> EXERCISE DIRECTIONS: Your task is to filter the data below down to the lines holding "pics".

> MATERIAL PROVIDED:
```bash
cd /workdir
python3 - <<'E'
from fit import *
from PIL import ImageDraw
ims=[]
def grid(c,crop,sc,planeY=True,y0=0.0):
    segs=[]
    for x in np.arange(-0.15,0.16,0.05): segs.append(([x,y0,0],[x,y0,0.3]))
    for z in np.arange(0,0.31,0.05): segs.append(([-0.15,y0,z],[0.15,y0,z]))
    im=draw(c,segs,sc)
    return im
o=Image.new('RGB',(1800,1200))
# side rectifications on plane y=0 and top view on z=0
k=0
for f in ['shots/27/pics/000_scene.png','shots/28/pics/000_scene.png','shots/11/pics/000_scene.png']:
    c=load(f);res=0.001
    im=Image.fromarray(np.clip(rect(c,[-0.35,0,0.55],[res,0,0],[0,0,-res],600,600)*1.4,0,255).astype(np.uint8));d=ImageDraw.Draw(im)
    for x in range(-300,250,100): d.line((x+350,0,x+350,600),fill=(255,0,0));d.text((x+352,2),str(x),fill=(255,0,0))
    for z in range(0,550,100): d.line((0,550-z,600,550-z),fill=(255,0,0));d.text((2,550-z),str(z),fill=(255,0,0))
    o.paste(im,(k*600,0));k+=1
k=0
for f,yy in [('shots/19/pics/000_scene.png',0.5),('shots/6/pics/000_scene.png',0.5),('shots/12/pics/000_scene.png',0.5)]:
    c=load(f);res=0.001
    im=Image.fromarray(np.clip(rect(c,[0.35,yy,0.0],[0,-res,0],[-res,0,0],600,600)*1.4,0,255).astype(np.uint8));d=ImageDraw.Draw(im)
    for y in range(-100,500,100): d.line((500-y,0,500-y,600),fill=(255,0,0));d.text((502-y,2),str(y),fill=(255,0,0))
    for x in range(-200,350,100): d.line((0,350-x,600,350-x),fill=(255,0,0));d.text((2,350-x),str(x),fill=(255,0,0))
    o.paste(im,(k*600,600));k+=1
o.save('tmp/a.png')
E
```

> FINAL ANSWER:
for f in ['shots/27/pics/000_scene.png','shots/28/pics/000_scene.png','shots/11/pics/000_scene.png']:
for f,yy in [('shots/19/pics/000_scene.png',0.5),('shots/6/pics/000_scene.png',0.5),('shots/12/pics/000_scene.png',0.5)]:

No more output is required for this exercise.